After a comment on that particular post I wanted to explain exactly what I was trying to say as – I didn’t realise when I wrote it – it might have been misinterpreted.
My gist was this: we’re often told that there’s only a very, very, very small percentage of women who “can’t breastfeed”; often 1 in 50 is quoted. People often use this “fact” as a stick to beat women with who formula feed their babies.
I was trying to write about the cultural reasons surrounding breastfeeding difficulties, so that the 1 in 50 figure (which I think is things like breast reduction surgery, medical conditions that stop a woman lactating, that kind of thing) is actually much, much higher.
For example, our culture (here in the UK) tells women not to share a bed with their babies, that this is somehow wrong or immoral. Not bedsharing makes night feeding a bit more of a hassle, so that some women try and night-wean their babies earlier than the baby is ready. Often this causes problems with the breastfeeding relationship and sometimes the woman even stops breastfeeding as a result of these problems.
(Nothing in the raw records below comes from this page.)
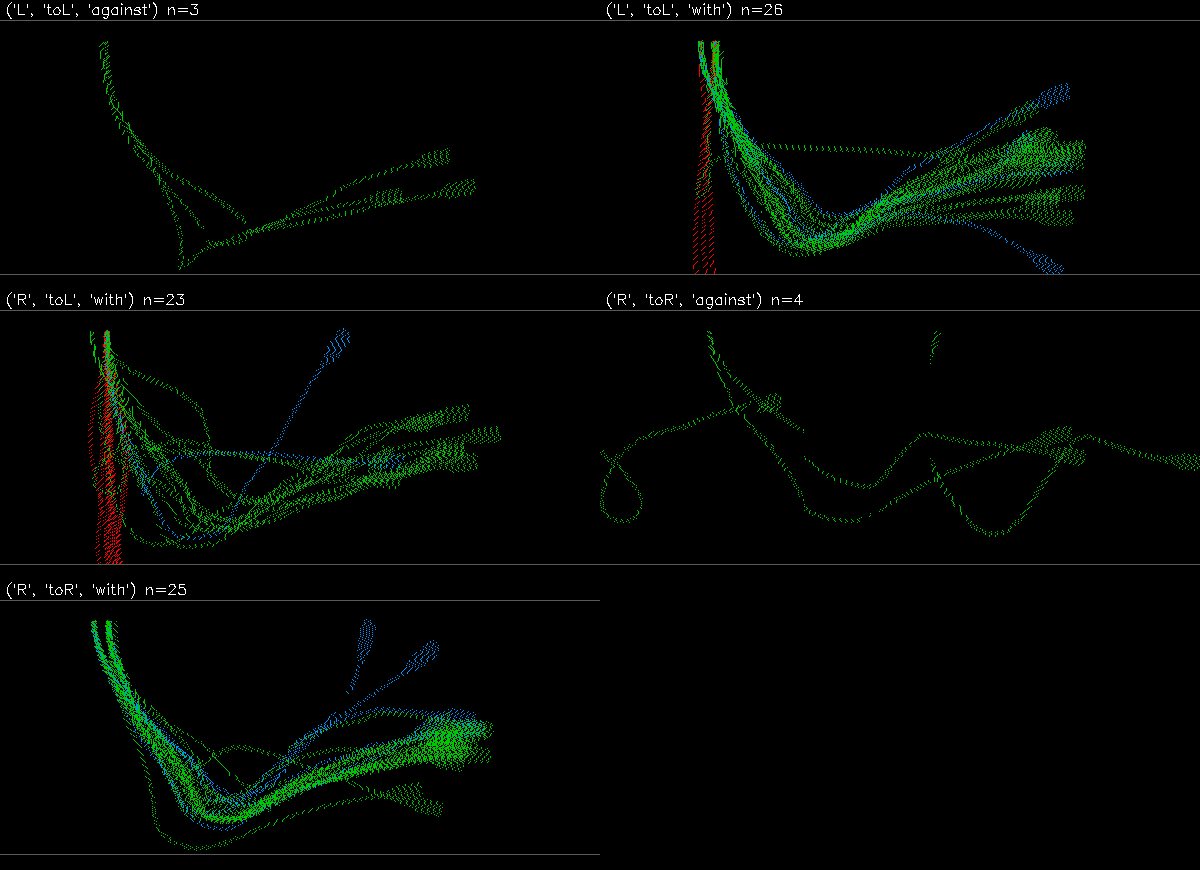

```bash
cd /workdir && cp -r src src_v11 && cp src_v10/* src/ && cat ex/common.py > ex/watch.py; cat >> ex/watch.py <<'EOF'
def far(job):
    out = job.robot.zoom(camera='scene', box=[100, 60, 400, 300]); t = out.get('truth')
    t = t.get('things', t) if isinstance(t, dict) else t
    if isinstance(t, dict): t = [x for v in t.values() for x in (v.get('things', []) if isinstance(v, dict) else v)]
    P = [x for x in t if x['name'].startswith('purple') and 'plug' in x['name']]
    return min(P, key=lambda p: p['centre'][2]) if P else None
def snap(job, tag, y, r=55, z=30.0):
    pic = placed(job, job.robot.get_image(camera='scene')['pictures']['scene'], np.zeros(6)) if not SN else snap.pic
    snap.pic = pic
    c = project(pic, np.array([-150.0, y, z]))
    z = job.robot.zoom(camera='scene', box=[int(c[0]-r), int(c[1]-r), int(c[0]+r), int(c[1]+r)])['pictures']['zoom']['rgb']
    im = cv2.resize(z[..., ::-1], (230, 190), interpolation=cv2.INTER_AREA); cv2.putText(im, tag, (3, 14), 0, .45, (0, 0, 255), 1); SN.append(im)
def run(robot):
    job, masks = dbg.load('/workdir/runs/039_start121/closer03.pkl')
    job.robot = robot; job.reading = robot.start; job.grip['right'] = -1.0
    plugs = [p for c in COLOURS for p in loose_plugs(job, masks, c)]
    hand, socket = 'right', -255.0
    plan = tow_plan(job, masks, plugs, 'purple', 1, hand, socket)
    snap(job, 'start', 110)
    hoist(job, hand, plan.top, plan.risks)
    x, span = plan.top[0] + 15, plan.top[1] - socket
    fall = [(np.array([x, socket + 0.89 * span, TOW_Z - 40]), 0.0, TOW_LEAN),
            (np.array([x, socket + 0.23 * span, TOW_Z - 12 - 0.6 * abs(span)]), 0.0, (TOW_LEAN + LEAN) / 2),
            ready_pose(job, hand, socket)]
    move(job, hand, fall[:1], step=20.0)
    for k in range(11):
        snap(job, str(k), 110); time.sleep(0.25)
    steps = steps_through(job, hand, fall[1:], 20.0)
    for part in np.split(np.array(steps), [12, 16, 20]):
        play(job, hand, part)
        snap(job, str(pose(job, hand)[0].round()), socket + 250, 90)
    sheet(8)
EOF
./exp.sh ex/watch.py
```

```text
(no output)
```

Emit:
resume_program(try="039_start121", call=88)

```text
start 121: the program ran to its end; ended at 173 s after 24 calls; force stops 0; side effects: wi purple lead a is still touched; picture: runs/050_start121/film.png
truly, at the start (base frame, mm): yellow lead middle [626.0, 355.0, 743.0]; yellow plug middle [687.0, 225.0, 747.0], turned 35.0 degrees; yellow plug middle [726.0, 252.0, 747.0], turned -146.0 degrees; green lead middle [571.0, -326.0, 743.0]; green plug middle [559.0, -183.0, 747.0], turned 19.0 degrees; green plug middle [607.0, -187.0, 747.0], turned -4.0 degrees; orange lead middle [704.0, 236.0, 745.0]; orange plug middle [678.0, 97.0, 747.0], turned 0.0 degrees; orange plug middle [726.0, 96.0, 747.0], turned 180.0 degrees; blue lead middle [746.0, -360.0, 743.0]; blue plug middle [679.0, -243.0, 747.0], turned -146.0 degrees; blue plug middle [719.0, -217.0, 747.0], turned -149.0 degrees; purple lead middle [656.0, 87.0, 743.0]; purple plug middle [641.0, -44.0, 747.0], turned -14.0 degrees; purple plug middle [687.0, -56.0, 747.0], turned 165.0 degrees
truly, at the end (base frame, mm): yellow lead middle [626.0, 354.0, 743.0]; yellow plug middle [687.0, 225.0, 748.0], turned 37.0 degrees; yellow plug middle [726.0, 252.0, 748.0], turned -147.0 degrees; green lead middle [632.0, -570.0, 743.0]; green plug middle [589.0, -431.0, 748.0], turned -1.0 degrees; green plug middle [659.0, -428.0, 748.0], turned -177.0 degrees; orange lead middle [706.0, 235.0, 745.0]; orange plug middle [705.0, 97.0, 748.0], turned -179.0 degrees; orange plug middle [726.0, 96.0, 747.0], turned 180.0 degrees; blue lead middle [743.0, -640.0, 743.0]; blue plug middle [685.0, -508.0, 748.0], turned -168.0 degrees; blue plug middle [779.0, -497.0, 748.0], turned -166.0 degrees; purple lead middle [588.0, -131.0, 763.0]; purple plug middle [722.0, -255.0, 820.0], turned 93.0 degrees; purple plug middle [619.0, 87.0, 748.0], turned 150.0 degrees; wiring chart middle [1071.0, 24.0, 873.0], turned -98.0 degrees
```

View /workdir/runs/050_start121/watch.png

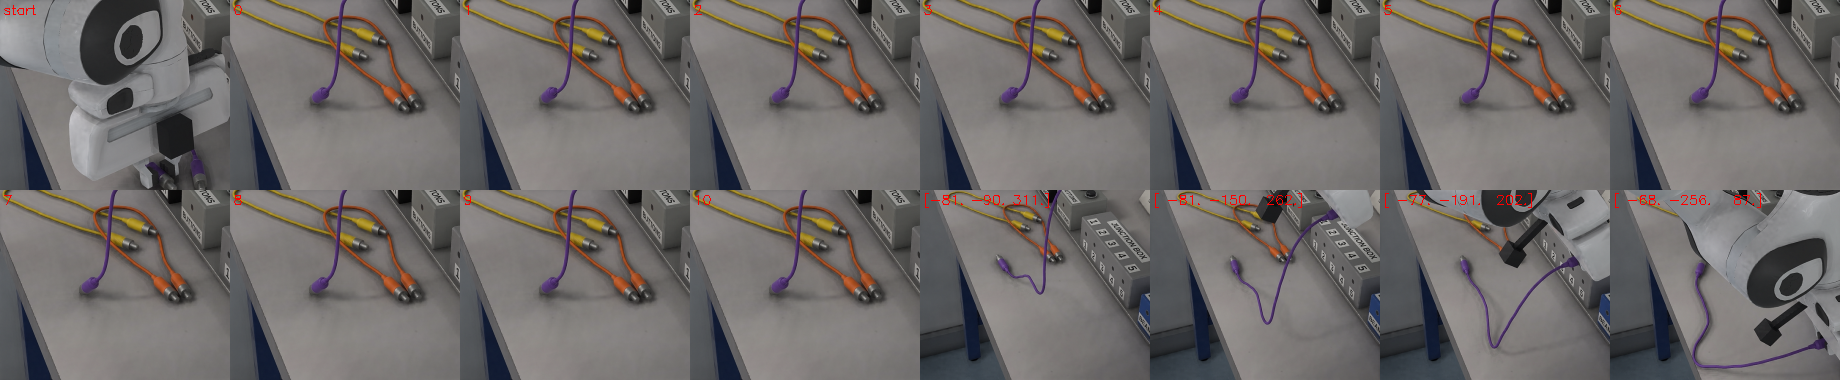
However, I wasn’t saying was that putting your baby in a cot is wrong, or that if you can’t breastfeed it’s your own fault for not bedsharing, or anything else along these lines!!
Another example was that our culture tells us that babies have dummies when they cry. This causes problems; sometimes the baby gets confused with how to suck, doesn’t remove milk efficiently from the breast as a result and breastfeeding is compromised; sometimes the breasts aren’t stimulated enough as the baby sucks on the dummy for comfort instead of the breast and the woman’s milk supply isn’t as great as it could be and so on. However again I wasn’t saying that dummies are just wrong, or that if you can’t breastfeed it’s your own fault for using a dummy!
I just wanted to clear that up as I really do not want to come across as a judgemental person; if anything I was trying to show with that post the very fact that I don’t think we should be judgemental of women who are unable to breastfeed, whatever the reasons.
Until the information that is given to breastfeeding women by health care professionals and others is all correct, accurate and free of myths and cultural assumptions, until all mothers who want to breastfeed have access to accurate information and that information is readily available (no matter what her level of education, reading ability etc.), until breastfeeding is seen as a normal activity, until breasts are no longer seen solely as sex objects, until the stigma surrounding breastfeeding (especially in public, and with older babies, toddlers and children) has disappeared completely, until the formula companies have stopped shoving their erroneous information down our throats, until we stop forcing women back into paid work when they are breastfeeding, until women who do want to do paid work while breastfeeding are allowed to express milk or have their babies with them without any hassle and without having to fight for it, until practices (like Attachment Parenting, bedsharing, babywearing etc.) which help the breastfeeding relationship become the cultural norm, until it is considered a woman’s indelible right to breastfeed her infant should she wish, until all this happens I will not judge a woman for her infant feeding decision.
(And even if it does happen, I still won’t judge.)
January 15, 2009 at 2:24 pm
Thats a nice thought and being non judgemental.